Passion is a vitally important aspect of community activism and is an admirable trait, but sometimes those passions can step over the line. Unfortunately, the recent protests are clearly not spontaneous eruptions of overzealous advocates aimed at bringing their concerns to the attention of the electorate, but rather plots hatched in the dim recesses of party backrooms.

Whatever one’s political beliefs, using such tactics does no one a service and, in fact, does each and every one of us a disservice.

After nearly two years of intermittent lockdowns and the accompanying economic turmoil and inconvenience of temporary infringements on our rights and freedoms people are understandably angry and frightened. There are those who would use those fears, frustration and infringements as levers for personal and political gain. There is a word for that kind of sociopathic behaviour—despicable.
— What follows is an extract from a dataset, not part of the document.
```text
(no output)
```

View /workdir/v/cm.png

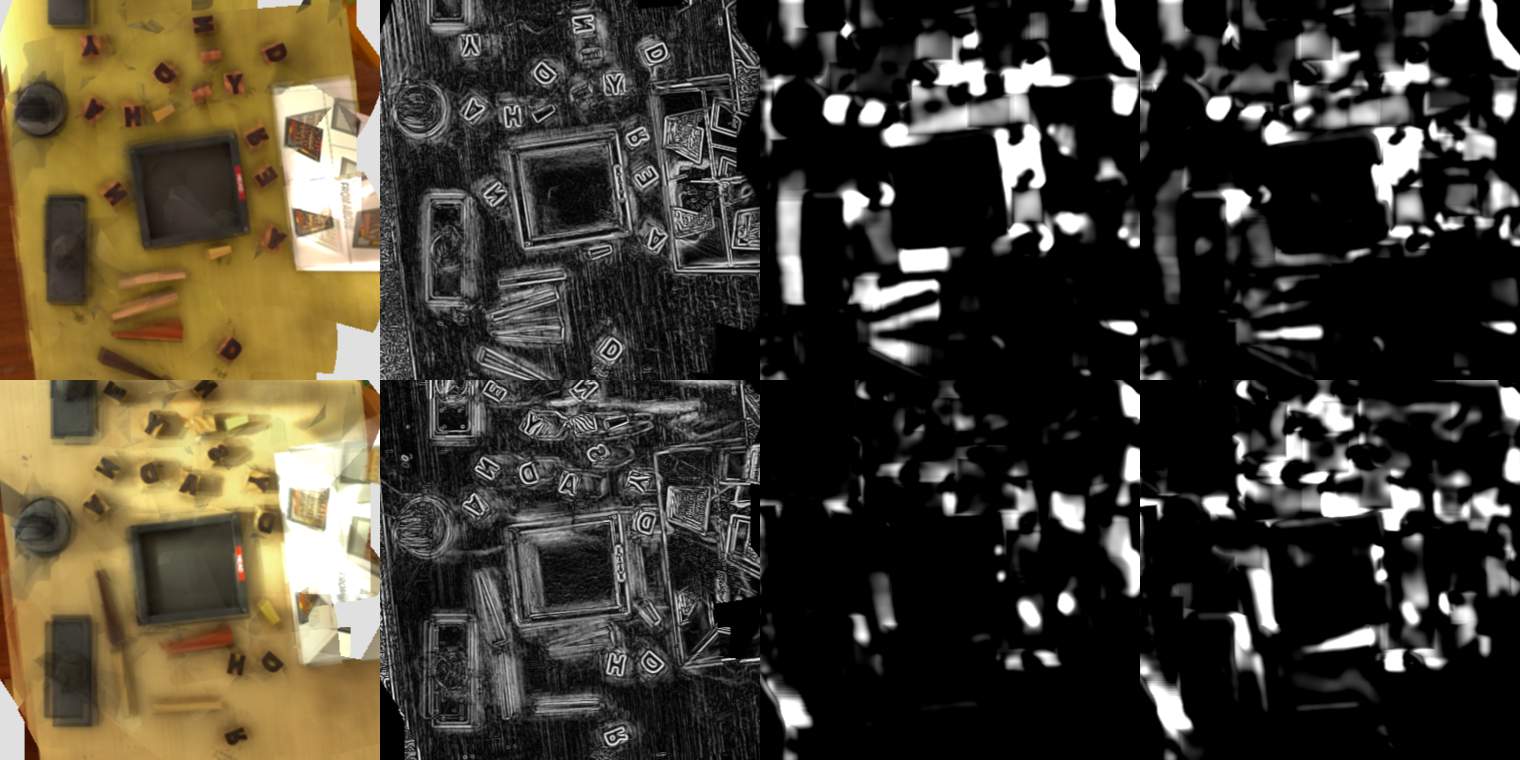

Criticism of a party’s platform, highlighting a party leader’s record in power, showcasing perceived shortcomings of individual candidates—all these are more than fair game in the hurly burly world of politics. But when the partisan goons come out to play, trashing election signs, disrupting gatherings where people have come out to hear a candidate speak, all these point to a path to a world we narrowly escaped barely a generation ago.

The blood of hundreds of thousands of Canada’s sons and daughters lie soaked into the fields of foreign lands (and even upon our own borders) in order to protect and preserve our democratic way of life; sacrifices made by those who did far more than simply mouth the words “we stand on guard for thee.” Those who seek to disrupt our political processes through violence and intimidation, be they from the left, the centre or the right, profane those sacrifices.

We have come through the recent travails of the global pandemic in relatively good shape thanks to the care and efforts of leaders of all political stripes. Politicians of all parties have made missteps on the path to ensuring a safer future for all of us. None of those politicians deserve the kind of jackboot provocation currently being practiced on the campaign trail by those seeking to manipulate public opinion for their own benefit.

On September 8 the Canadian electorate will have the opportunity to pass judgement. Between now and then, it behooves us all to pay close attention to those slithering in the shadows—for therein lie the true threat to our rights and freedoms.